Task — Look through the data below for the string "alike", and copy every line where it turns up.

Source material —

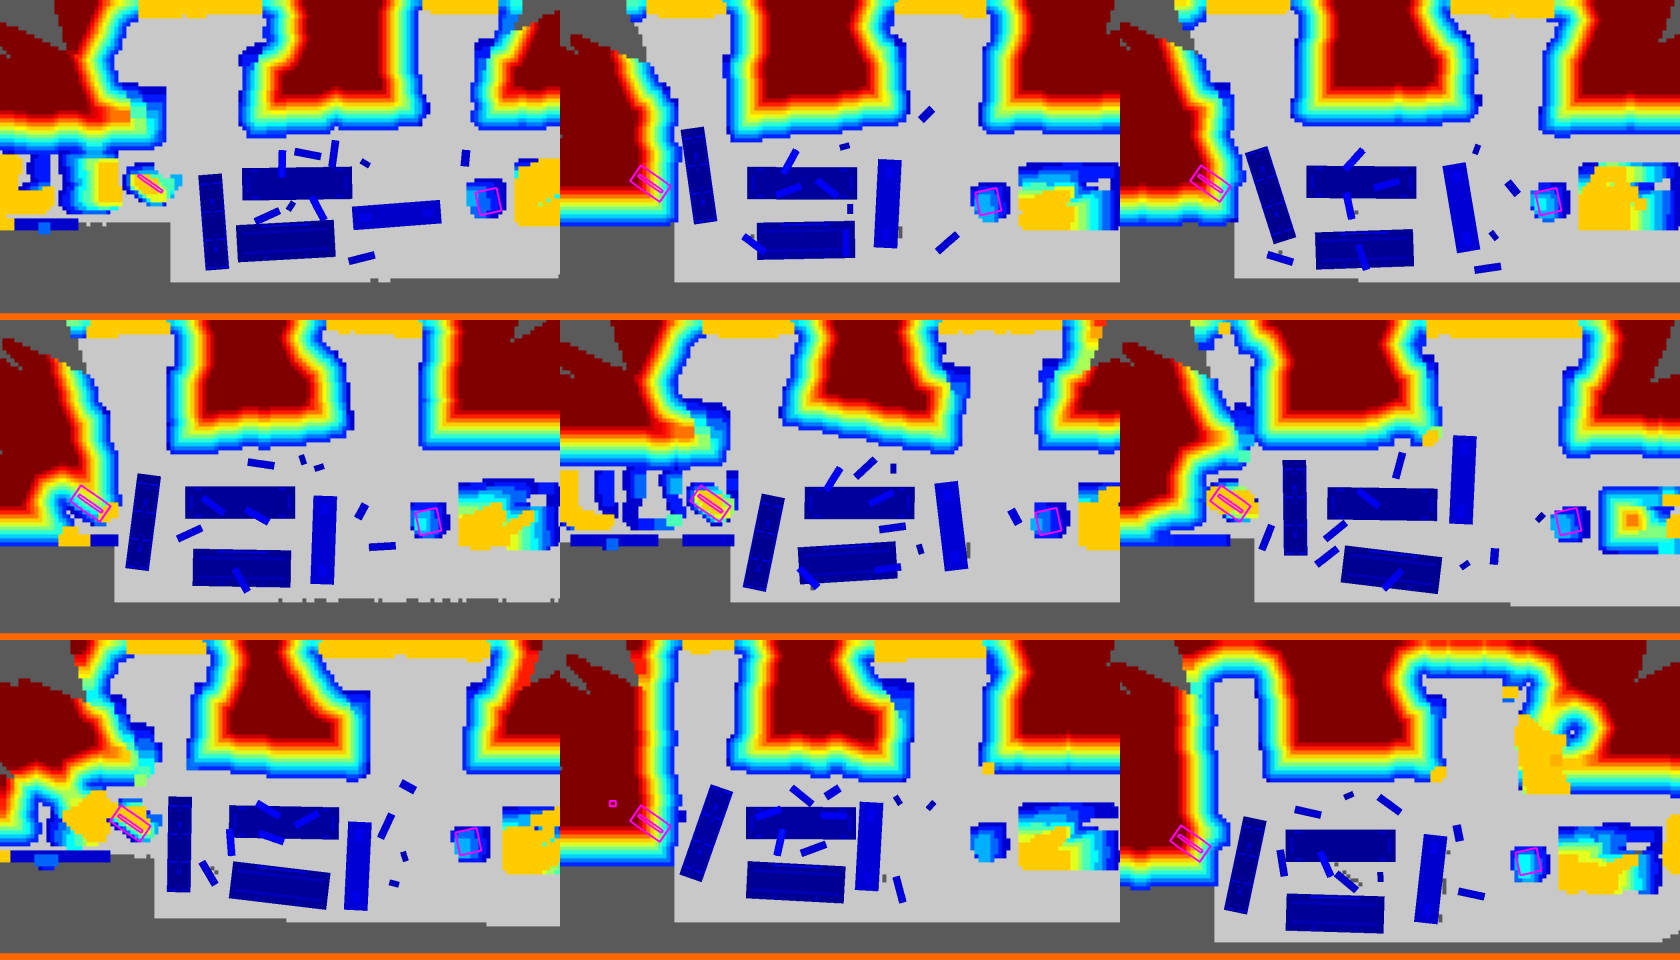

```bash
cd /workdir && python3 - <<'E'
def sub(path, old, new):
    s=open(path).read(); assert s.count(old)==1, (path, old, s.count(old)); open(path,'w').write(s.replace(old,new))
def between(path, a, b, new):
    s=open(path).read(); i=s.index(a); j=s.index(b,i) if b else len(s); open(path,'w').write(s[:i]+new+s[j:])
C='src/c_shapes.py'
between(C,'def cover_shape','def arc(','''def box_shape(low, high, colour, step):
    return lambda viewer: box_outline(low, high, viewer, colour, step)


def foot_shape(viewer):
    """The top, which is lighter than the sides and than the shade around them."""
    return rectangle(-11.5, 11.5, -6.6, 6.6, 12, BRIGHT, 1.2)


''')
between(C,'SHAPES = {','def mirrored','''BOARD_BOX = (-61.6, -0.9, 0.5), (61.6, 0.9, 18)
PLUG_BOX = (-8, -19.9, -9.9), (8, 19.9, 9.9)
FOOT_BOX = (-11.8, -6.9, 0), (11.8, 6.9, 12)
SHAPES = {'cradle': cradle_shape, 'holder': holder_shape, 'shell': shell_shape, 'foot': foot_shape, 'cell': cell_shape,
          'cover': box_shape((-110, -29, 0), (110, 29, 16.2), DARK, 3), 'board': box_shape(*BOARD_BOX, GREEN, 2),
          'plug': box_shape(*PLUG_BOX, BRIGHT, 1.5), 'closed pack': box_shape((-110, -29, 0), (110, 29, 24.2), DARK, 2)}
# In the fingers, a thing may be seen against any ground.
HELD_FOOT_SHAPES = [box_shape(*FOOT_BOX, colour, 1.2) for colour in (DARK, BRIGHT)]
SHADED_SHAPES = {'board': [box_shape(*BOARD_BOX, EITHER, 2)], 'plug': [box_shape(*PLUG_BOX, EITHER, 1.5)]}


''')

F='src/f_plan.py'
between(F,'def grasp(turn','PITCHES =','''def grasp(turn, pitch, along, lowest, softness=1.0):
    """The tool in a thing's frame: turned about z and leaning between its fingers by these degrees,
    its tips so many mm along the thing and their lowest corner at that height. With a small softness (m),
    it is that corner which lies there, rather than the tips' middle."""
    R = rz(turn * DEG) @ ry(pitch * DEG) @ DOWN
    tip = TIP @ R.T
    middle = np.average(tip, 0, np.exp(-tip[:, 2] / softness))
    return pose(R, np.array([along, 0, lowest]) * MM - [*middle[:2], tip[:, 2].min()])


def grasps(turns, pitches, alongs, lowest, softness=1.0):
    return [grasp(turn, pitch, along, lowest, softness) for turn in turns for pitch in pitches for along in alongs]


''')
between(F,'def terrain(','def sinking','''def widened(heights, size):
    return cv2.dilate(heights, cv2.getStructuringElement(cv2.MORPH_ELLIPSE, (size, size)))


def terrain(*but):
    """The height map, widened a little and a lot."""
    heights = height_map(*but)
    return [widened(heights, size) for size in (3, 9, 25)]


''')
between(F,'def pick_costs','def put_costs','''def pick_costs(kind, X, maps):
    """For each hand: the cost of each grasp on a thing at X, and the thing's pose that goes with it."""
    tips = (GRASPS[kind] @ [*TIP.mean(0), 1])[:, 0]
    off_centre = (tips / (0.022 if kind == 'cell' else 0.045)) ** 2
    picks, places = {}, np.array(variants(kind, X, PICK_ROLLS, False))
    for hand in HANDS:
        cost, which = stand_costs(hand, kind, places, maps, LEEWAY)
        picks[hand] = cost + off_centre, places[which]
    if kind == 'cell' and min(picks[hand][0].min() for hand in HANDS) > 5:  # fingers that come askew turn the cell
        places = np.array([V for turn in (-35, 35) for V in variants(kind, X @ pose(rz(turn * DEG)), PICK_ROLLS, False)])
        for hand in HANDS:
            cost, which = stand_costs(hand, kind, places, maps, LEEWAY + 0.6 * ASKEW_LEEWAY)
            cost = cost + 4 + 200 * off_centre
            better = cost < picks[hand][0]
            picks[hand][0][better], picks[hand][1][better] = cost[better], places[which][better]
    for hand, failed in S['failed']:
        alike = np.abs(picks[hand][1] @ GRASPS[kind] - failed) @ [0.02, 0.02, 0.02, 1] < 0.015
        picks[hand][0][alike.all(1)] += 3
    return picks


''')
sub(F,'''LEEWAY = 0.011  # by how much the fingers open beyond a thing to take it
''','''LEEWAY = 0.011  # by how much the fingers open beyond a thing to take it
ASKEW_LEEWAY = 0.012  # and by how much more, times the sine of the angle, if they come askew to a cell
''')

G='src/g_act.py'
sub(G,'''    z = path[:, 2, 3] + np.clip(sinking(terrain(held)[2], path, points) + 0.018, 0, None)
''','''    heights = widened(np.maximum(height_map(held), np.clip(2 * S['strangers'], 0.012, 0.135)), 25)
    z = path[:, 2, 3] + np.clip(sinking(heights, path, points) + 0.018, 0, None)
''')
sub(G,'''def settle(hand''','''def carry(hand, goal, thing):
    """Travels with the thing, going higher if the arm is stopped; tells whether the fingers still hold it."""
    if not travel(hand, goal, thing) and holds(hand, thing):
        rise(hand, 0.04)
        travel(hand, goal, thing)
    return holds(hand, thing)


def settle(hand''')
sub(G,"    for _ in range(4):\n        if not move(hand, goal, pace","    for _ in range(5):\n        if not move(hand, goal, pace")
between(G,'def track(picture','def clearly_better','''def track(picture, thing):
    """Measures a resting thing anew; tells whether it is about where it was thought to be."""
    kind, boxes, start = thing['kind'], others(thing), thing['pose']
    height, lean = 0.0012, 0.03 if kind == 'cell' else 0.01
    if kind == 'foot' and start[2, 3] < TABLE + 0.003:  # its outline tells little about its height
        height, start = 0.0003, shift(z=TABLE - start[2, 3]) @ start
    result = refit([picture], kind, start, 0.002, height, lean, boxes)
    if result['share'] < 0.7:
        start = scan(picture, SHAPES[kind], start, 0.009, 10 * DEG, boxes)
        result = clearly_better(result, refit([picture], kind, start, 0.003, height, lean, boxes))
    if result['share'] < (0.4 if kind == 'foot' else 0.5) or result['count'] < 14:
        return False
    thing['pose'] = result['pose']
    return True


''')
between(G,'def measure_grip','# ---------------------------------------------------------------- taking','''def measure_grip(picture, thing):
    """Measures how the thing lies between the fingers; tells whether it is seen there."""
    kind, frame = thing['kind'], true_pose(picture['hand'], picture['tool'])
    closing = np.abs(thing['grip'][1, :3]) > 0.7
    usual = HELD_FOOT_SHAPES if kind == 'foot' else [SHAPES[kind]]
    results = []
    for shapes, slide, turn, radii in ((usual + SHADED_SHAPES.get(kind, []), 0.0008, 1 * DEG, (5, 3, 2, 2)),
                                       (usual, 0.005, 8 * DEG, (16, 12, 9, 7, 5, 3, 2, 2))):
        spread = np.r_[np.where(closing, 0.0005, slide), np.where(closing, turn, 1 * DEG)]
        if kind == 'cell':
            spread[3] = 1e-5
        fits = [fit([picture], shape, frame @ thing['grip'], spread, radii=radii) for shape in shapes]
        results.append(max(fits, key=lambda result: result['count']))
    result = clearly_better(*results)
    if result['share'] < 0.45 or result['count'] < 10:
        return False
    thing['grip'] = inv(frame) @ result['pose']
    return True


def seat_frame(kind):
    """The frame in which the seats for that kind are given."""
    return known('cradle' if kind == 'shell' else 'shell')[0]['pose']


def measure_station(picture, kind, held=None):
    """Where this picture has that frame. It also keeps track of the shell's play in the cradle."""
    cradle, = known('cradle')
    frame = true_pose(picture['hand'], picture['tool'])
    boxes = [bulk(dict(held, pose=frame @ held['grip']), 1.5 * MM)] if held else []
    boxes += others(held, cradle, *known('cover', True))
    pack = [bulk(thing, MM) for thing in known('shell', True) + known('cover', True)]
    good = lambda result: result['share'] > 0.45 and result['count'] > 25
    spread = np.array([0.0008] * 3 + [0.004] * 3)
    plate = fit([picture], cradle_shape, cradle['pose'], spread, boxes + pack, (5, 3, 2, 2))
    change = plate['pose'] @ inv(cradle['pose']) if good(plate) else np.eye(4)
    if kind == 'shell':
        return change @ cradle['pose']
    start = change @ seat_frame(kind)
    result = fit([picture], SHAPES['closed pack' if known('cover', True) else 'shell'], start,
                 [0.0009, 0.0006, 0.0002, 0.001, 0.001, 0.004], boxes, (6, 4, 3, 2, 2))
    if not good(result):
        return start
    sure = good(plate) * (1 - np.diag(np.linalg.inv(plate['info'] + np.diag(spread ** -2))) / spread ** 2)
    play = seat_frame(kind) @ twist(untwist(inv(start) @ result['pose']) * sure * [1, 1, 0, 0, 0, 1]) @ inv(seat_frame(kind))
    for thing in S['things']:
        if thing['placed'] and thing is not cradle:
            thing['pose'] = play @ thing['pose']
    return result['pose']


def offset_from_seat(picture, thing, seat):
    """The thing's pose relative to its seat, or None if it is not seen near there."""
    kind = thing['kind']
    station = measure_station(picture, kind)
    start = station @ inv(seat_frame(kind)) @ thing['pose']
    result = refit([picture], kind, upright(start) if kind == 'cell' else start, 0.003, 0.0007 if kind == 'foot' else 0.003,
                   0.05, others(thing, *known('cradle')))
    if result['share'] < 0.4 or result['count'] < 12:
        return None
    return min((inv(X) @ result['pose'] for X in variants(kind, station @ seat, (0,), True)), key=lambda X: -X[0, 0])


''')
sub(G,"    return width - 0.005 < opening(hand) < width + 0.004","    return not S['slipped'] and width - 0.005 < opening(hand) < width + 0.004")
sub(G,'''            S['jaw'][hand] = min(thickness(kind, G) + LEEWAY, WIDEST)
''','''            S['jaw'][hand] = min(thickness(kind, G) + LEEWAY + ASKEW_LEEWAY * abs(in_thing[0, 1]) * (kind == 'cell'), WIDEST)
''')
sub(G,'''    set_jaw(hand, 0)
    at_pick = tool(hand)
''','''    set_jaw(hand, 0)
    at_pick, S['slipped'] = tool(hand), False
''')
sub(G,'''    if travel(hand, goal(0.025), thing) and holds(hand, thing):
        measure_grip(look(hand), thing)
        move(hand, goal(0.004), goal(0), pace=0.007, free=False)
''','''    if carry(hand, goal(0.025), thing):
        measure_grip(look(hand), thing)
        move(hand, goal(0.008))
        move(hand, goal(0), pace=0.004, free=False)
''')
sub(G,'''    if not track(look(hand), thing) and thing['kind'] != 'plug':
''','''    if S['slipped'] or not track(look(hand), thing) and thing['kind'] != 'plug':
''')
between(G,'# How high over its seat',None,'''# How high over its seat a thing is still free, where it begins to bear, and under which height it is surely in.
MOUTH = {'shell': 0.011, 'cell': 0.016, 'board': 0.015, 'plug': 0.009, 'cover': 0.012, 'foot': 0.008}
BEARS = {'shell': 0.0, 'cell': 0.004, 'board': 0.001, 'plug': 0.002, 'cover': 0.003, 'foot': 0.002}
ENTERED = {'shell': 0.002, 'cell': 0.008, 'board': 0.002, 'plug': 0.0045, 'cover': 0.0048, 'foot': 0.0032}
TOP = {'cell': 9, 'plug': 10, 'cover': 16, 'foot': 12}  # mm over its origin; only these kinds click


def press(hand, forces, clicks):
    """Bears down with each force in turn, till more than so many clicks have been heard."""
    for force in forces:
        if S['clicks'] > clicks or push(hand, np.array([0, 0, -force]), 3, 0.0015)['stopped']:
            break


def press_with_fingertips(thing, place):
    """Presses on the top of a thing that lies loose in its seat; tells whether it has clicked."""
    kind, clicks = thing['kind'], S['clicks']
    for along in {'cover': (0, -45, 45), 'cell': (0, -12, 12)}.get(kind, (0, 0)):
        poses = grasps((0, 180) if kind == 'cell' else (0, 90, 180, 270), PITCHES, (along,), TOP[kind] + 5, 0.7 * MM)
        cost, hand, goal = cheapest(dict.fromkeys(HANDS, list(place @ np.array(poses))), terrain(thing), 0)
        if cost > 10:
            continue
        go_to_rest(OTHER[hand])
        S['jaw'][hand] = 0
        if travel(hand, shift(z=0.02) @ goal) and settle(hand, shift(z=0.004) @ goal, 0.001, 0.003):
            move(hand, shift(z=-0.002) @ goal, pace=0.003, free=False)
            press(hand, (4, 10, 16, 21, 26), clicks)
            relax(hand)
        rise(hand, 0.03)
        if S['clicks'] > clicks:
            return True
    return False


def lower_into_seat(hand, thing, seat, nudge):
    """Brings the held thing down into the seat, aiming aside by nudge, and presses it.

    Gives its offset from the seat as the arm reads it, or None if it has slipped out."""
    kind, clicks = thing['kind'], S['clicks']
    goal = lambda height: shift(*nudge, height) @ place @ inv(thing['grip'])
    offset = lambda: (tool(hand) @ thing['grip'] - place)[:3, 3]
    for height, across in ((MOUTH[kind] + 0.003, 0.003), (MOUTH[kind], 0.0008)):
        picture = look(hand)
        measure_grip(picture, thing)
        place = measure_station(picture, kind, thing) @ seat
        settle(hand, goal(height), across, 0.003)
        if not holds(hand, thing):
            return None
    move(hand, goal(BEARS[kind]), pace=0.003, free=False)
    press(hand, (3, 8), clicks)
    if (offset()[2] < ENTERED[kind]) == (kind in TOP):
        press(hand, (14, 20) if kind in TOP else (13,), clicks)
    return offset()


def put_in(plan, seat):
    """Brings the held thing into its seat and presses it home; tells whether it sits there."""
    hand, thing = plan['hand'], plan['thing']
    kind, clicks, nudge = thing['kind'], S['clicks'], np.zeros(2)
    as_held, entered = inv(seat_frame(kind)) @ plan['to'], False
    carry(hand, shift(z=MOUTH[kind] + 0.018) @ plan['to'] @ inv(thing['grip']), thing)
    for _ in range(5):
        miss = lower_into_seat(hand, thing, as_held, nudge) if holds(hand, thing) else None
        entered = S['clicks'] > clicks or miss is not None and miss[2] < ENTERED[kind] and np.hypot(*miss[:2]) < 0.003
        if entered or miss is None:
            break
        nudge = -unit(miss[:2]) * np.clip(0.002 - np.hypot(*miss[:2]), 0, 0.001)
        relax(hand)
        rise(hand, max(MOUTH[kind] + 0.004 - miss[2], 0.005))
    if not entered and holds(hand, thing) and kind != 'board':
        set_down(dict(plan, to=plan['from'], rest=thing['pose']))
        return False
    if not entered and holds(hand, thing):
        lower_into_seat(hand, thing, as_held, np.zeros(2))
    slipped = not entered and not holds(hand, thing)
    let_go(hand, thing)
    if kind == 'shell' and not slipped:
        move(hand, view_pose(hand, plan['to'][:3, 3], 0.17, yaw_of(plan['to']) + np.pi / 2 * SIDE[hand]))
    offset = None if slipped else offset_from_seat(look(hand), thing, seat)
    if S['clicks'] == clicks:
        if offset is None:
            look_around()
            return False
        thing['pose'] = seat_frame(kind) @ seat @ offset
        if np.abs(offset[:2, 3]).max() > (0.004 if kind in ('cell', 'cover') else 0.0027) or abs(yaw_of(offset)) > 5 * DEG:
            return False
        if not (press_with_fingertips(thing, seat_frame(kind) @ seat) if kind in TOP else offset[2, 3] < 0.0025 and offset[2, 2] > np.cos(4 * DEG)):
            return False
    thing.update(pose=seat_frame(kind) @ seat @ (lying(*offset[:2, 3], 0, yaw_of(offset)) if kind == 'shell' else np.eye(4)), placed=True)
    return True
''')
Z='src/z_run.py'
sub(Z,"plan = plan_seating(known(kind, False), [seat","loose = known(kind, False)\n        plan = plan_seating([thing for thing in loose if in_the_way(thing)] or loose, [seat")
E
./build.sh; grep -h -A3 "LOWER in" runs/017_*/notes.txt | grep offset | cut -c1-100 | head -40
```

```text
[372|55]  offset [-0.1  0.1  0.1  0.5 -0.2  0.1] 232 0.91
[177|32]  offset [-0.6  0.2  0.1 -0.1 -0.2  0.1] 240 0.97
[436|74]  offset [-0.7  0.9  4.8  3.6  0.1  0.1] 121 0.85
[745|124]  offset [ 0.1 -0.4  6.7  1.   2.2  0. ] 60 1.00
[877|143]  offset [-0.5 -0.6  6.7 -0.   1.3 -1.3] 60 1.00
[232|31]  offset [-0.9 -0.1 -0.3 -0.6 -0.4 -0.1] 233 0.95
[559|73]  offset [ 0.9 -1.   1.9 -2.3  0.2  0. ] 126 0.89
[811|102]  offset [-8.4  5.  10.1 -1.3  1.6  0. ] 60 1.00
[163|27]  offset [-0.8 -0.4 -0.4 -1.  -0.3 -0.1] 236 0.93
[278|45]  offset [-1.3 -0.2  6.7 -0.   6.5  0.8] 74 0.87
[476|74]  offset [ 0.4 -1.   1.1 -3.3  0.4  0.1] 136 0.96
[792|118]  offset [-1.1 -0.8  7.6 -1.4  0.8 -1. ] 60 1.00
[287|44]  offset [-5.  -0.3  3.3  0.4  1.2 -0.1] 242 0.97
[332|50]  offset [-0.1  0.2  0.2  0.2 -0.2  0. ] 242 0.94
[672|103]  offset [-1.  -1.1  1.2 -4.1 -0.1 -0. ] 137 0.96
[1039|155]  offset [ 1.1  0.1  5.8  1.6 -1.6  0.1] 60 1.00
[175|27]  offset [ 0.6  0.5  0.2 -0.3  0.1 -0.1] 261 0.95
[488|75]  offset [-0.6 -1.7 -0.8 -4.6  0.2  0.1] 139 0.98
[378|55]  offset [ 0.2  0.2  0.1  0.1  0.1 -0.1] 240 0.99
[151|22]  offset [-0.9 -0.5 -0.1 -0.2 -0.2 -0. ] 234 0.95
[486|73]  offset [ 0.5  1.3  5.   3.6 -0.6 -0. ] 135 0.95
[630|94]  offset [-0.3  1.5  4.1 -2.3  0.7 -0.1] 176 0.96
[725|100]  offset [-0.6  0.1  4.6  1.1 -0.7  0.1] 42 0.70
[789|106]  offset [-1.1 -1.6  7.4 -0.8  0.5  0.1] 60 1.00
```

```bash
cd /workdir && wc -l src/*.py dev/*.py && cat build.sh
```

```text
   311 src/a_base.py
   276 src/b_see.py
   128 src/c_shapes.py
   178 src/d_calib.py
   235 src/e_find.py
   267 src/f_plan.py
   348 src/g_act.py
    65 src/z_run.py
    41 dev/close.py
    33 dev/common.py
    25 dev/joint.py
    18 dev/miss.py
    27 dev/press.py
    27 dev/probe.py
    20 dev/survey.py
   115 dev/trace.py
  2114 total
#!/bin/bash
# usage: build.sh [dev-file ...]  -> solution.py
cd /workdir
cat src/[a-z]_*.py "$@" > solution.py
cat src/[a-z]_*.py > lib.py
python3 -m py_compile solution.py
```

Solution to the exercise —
        alike = np.abs(picks[hand][1] @ GRASPS[kind] - failed) @ [0.02, 0.02, 0.02, 1] < 0.015
        picks[hand][0][alike.all(1)] += 3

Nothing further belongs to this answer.